WELSH primary schools are improving at record rates, but could do even better if key stage 2 teachers did not focus on preparing pupils for tests, the Welsh chief inspector has said.

Teaching improved more in the past year than in any of the previous four, said Susan Lewis, head of Estyn, the Welsh education and training inspectorate. Her annual report, published last week, rates teaching as good or better in 60 per cent of lessons.

Primary pupils now achieve good or very good standards in 60 per cent of classes, exceeding the Welsh Assembly target of 50 per cent. Ms Lewis said abolition of KS1 tests in Wales last summer had influenced the results.

“Getting rid of tests for pupils at seven means teachers do not need to prepare them for tests in English and mathematics and can spend more time teaching the programmes of study for all subjects,” she said.

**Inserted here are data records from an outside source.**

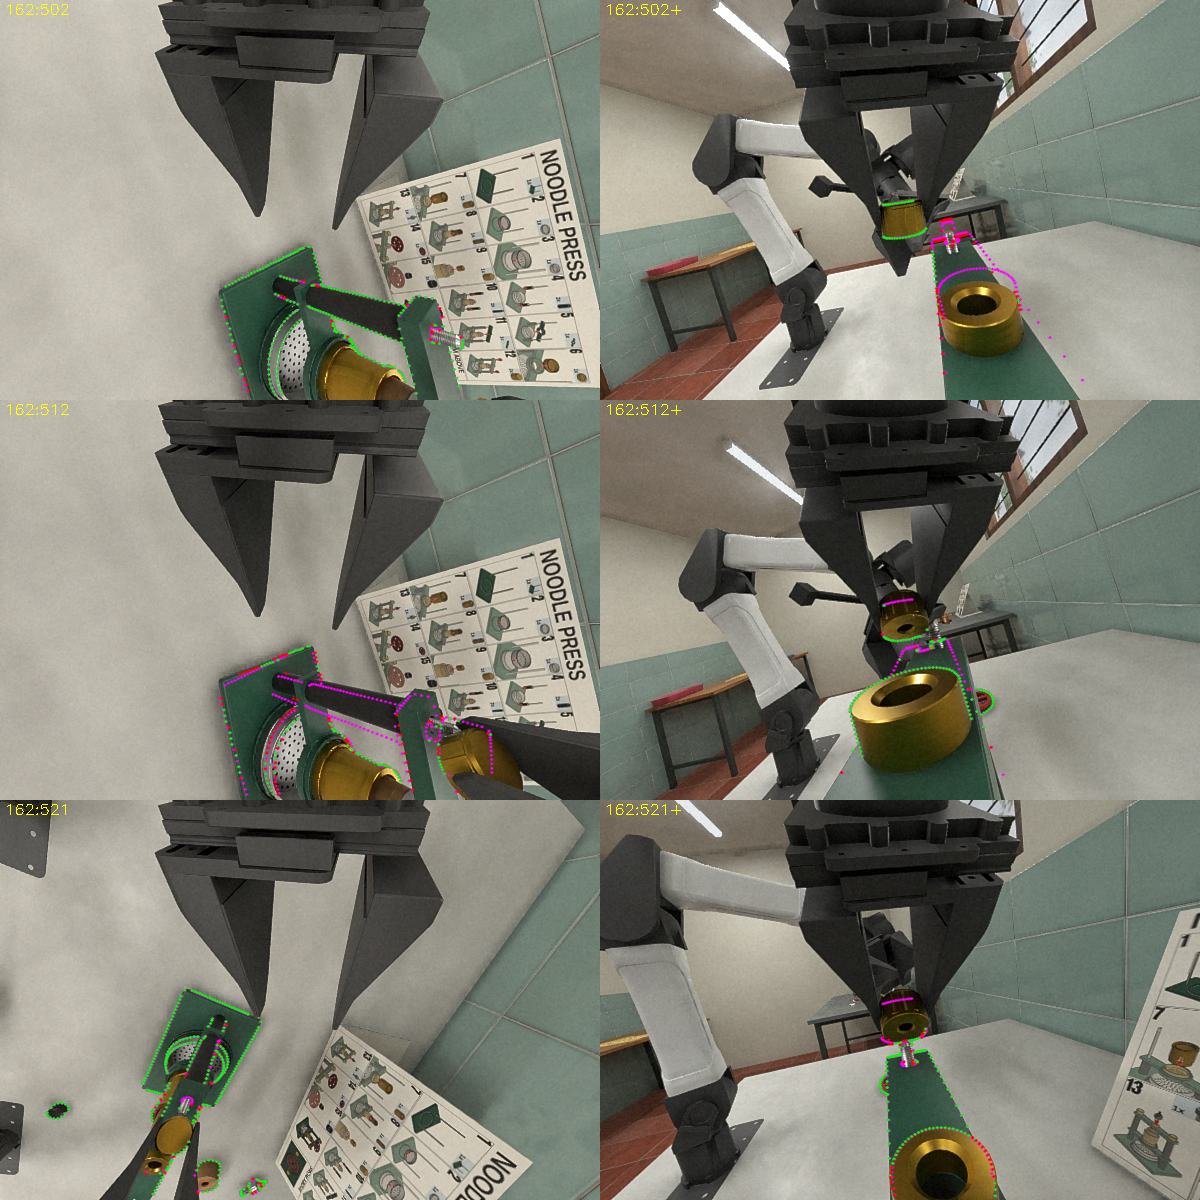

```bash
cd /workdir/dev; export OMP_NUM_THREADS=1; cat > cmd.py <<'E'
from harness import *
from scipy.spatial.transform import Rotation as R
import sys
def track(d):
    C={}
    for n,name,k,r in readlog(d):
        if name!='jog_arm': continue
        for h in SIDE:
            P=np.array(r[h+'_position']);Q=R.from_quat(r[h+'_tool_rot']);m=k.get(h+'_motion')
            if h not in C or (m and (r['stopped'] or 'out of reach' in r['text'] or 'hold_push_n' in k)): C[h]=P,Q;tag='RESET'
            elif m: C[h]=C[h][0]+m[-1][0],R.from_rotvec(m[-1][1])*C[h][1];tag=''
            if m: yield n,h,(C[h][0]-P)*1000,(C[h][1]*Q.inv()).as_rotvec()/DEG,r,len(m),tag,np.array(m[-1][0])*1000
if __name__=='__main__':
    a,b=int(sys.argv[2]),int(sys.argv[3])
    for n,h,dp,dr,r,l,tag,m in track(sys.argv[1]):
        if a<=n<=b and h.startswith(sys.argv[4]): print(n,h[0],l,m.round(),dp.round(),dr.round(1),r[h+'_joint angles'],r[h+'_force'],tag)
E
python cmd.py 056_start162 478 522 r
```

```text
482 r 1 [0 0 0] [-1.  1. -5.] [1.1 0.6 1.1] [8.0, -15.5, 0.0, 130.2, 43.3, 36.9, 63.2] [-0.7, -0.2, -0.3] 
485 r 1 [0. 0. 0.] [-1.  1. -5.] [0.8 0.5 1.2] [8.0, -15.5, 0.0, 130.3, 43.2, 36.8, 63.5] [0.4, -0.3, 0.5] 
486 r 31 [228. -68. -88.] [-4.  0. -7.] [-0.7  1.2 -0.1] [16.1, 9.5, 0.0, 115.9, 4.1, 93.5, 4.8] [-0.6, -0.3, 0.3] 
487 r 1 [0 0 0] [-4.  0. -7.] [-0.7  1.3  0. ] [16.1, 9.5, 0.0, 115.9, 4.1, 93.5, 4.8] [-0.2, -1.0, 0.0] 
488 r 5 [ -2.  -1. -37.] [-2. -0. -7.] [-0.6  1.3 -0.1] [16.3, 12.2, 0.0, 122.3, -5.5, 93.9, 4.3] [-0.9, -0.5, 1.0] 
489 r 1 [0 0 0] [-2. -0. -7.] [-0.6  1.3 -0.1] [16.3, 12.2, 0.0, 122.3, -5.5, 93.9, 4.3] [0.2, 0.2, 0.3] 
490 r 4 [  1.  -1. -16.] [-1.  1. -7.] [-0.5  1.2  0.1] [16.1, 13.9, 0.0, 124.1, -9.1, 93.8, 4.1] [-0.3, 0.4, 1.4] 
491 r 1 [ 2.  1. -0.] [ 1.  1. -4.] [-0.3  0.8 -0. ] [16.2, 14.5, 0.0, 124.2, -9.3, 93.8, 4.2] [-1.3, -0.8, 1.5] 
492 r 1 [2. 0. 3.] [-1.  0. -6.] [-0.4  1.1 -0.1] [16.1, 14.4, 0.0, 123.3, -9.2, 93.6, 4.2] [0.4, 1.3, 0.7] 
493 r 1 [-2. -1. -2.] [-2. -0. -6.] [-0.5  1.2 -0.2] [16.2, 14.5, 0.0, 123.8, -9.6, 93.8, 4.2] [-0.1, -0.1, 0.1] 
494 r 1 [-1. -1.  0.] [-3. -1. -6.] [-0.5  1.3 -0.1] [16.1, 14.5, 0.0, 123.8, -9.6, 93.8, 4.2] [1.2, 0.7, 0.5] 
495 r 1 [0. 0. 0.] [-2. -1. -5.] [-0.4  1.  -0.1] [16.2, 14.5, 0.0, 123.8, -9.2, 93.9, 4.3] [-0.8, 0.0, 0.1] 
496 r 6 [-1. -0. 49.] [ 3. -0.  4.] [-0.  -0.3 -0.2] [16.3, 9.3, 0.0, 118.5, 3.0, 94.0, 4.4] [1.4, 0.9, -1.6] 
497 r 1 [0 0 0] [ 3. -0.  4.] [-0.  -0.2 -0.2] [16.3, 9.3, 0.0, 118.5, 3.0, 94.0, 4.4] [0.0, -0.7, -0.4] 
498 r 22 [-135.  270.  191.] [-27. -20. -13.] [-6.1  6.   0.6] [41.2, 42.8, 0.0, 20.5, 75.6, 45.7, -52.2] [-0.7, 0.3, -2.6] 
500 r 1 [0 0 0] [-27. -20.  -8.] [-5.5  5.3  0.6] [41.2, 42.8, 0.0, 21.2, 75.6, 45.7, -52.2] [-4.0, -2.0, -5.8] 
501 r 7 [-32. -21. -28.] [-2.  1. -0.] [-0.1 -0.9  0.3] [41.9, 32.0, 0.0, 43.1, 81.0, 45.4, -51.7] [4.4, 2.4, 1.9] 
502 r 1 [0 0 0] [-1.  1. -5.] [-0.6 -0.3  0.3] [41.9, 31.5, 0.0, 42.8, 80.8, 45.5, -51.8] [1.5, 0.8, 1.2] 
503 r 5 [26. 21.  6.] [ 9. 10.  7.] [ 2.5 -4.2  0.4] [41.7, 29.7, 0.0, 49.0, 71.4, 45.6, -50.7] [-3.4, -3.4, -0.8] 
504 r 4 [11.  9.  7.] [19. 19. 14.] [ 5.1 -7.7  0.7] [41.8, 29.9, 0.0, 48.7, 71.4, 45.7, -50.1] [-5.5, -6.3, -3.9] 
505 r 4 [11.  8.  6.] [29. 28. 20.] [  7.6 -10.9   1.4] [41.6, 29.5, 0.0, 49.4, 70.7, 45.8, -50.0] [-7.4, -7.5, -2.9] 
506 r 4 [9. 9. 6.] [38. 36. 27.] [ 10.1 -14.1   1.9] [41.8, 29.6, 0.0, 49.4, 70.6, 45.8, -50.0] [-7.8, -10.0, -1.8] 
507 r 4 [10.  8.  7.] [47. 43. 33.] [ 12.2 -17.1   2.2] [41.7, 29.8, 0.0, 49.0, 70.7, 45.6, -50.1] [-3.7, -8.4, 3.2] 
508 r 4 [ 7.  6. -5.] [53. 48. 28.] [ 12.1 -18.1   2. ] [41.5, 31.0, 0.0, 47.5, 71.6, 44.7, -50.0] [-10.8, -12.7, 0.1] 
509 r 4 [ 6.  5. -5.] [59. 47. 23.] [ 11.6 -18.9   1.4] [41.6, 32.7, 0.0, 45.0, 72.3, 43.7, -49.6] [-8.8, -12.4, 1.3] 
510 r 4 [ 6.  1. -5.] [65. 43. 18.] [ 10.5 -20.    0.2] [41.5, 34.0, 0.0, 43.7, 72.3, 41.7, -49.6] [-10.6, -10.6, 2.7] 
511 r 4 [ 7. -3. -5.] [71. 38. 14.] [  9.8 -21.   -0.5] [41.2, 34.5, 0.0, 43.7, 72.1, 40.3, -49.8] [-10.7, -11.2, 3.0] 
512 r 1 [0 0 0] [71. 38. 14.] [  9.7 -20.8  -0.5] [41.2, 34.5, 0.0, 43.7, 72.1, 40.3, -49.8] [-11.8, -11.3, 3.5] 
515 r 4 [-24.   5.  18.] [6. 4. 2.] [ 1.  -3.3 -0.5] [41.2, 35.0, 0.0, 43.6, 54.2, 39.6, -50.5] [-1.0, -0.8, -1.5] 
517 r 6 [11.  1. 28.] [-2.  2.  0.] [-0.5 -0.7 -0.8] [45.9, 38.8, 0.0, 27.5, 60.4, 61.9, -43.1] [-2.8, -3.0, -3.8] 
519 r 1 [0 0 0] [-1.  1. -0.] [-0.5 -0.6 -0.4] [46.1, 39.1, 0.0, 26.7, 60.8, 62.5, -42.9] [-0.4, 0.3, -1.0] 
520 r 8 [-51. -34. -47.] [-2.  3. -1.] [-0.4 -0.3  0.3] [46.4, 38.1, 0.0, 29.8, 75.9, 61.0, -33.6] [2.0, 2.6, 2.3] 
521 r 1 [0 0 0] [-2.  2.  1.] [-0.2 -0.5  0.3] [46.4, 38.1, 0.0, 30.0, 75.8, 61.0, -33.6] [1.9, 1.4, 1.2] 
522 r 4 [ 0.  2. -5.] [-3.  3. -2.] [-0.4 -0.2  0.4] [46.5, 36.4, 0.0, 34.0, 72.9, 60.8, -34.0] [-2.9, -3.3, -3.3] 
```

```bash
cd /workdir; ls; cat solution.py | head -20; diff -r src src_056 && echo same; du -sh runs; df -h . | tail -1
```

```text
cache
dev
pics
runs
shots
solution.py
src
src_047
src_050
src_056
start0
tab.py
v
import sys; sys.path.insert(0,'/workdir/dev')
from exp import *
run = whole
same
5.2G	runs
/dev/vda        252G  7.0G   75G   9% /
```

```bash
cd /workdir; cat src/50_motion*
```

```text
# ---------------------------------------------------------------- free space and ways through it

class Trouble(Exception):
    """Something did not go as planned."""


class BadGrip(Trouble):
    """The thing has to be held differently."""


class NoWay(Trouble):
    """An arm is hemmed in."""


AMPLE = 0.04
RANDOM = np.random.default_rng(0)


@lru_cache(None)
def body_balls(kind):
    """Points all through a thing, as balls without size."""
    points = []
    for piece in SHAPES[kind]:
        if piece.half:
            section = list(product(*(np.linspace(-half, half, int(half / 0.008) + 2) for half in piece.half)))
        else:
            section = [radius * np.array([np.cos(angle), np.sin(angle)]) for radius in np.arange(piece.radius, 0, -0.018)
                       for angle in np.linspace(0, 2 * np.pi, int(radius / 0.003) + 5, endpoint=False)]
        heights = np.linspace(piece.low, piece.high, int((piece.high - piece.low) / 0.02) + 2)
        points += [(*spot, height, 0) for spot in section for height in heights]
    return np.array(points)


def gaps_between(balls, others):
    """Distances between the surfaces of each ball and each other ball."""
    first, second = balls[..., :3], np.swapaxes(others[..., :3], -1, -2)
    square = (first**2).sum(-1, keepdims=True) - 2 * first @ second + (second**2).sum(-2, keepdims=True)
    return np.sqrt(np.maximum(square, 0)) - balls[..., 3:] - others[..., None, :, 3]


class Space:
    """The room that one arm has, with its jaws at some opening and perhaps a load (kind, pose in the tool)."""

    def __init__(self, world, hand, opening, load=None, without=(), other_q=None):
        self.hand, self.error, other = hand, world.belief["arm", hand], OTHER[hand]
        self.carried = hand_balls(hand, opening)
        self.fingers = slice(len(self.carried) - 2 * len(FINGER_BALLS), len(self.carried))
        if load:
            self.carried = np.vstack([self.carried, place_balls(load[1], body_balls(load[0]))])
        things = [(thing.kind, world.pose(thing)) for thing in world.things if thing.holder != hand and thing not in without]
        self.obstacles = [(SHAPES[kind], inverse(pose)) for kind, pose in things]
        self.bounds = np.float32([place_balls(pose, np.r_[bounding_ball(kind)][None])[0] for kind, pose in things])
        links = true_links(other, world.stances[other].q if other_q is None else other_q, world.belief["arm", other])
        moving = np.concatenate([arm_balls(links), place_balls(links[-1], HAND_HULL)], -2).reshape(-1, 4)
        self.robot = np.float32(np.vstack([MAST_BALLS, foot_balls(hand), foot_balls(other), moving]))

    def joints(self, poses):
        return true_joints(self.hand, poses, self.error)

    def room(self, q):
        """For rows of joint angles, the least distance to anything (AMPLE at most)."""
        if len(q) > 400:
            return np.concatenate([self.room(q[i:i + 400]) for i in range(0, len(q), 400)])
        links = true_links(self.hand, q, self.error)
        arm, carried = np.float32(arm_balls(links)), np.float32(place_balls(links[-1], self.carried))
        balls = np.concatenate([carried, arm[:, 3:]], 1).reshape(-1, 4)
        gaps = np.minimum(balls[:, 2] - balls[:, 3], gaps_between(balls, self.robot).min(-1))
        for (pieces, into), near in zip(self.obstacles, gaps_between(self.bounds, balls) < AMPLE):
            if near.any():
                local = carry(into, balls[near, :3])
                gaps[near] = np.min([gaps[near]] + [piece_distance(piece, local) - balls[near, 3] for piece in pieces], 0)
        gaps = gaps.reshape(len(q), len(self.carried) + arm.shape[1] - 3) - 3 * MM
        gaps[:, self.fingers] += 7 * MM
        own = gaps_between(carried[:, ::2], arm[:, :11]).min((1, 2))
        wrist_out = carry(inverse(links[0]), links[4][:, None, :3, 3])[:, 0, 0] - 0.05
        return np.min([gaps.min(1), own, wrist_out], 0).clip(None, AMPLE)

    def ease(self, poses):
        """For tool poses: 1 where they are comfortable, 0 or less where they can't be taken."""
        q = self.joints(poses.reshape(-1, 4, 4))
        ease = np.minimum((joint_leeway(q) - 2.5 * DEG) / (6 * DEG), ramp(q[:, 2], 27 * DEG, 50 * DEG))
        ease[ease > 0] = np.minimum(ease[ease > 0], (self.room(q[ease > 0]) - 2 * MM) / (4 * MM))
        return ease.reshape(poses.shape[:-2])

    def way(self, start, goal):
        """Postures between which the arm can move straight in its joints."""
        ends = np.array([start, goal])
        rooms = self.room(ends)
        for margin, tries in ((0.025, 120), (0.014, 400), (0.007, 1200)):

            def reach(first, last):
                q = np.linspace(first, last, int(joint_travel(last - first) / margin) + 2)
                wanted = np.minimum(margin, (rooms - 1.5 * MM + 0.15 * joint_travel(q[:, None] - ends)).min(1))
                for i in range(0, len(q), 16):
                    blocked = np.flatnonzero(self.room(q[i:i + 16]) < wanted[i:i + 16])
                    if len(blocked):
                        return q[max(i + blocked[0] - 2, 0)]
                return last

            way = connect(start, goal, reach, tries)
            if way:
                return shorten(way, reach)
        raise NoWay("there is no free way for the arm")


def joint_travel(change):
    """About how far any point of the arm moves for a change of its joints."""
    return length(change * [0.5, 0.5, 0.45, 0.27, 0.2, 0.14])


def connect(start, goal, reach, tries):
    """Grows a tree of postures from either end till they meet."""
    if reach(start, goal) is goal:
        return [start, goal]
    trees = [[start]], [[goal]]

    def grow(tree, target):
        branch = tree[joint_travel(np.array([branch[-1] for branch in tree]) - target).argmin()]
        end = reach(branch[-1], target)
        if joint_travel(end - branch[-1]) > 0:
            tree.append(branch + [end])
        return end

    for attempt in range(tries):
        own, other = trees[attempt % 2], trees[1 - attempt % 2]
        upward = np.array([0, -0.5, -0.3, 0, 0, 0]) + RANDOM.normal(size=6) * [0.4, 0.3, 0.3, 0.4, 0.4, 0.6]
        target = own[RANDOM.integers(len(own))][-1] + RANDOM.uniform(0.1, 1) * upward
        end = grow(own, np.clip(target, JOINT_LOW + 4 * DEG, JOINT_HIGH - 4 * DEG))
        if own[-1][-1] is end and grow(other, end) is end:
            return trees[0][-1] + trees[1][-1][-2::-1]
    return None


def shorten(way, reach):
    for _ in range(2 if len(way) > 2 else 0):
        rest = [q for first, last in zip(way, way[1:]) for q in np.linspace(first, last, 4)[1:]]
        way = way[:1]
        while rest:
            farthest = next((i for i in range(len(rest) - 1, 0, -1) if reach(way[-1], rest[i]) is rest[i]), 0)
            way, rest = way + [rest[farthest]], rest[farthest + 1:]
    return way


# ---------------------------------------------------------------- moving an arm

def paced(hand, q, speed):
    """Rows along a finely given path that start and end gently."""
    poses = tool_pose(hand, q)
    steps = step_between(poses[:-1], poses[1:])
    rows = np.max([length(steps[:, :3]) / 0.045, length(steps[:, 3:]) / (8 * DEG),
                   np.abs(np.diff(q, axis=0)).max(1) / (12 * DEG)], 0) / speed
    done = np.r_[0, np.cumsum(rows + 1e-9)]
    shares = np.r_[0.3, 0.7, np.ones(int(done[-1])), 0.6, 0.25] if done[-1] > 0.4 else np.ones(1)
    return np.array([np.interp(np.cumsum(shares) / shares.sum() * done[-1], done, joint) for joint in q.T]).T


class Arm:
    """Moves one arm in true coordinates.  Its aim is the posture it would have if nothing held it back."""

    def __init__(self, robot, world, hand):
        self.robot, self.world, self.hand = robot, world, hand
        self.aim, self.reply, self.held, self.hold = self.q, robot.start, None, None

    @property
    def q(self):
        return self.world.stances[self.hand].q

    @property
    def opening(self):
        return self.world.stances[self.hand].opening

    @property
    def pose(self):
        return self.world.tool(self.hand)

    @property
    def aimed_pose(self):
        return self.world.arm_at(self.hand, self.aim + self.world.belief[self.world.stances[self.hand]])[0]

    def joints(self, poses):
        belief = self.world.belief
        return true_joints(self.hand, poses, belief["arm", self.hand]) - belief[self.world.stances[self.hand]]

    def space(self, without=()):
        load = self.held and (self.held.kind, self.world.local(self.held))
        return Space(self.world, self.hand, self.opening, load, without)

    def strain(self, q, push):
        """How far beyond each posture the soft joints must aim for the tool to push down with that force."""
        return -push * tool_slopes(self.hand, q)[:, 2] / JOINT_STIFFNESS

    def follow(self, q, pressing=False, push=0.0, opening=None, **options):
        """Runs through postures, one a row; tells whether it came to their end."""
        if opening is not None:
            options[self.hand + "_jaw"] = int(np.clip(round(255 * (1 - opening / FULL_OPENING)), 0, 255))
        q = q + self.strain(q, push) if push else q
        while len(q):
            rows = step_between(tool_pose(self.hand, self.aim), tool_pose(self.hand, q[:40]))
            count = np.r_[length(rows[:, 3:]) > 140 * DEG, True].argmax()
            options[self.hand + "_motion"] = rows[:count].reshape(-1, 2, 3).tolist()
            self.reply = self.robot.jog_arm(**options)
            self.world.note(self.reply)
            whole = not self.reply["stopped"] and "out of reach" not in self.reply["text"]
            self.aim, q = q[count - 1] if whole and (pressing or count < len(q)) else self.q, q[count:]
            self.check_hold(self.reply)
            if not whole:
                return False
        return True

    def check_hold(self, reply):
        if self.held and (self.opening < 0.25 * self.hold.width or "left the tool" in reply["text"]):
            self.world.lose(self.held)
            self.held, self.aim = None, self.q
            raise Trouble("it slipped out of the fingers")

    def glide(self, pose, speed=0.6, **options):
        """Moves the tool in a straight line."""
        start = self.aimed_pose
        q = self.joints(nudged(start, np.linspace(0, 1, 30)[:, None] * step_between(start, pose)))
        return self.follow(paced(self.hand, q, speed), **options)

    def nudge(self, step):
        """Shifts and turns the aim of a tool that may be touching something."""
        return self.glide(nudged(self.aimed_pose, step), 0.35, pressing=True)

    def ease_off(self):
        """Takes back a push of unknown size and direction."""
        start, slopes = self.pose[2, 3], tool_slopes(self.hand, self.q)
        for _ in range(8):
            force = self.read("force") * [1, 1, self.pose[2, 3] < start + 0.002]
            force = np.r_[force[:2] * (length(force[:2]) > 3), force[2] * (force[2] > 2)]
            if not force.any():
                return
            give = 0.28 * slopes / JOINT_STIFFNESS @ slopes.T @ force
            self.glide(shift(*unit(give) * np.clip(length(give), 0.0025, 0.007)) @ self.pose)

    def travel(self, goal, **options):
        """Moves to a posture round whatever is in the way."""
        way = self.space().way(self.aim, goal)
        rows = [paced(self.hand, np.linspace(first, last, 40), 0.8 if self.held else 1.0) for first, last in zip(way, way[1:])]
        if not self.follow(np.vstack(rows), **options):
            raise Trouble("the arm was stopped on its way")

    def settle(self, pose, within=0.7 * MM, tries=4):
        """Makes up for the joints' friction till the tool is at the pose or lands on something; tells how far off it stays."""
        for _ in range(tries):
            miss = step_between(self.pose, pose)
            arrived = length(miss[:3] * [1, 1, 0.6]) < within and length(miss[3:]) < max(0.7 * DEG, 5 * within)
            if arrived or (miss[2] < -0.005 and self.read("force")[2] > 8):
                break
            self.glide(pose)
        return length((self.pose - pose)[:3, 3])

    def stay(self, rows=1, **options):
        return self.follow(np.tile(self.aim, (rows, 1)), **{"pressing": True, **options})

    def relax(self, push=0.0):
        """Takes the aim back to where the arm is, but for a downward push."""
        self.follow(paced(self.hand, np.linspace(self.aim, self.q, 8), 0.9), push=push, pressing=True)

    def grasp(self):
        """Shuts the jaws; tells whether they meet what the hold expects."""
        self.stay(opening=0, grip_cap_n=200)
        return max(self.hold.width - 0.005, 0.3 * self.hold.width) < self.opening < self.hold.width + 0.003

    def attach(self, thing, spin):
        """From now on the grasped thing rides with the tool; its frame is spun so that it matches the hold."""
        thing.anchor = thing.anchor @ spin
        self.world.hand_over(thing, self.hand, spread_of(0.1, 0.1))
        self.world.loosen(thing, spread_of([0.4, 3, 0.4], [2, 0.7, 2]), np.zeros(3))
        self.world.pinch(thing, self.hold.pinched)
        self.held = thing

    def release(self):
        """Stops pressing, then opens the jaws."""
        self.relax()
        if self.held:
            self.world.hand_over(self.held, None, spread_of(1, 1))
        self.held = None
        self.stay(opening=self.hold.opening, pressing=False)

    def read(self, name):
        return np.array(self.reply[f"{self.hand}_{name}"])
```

But she added: “Some teachers in Year 6 continue to concentrate too much on activities in English, mathematics and science that focus too narrowly on questions similar to those in the national tests. This often leaves too little time for other subjects and for practical and problem-solving activities.”

Ms Lewis said her comments were not a demand for the abolition of KS2 testing but a call for greater creativity in the classroom.

Geraint Davies, Welsh secretary of the National Association of Schoolmasters Union of Women Teachers, said: “There is evidence that too much time in Year 6 is wasted on teaching to the test, so we are seeing pupil disaffection set in at an early age. Testing affects truancy and pupil misbehaviour.”

Truancy is a particular problem in Wales. Estyn’s report says that 17,000 pupils are absent from Welsh secondary schools every day. More than 40 per cent of schools regularly have more than one in 10 pupils absent.

Ms Lewis called for more options for disaffected pupils, including partnerships with employers and colleges.

Estyn’s 2001-2 report is available at www.estyn.gov.ukannual_report.asp

LEARNING CURVE

* Standards in primary schools have improved more in the past year than in any of the previous four years.

* Teaching is good or better in 60 per cent of primary lessons and 69 per cent of secondary lessons.

* Only 3 per cent of lessons are unsatisfactory in both primary and secondary sectors.

* There is more unsatisfactory work in Welsh as a second language than in any other subject, particularly at key stage 3.

* The percentage of pupils gaining GCSE grades A*-C in core subjects (maths, science and English or Welsh) remains at 37 per cent - lower than the target set by the Welsh Assembly.

* The number of schools where fewer than a quarter of pupils gain five GCSE grades A*-C rose from seven last year to 11 this year. The Assembly had intended to have no schools in this category by 2002.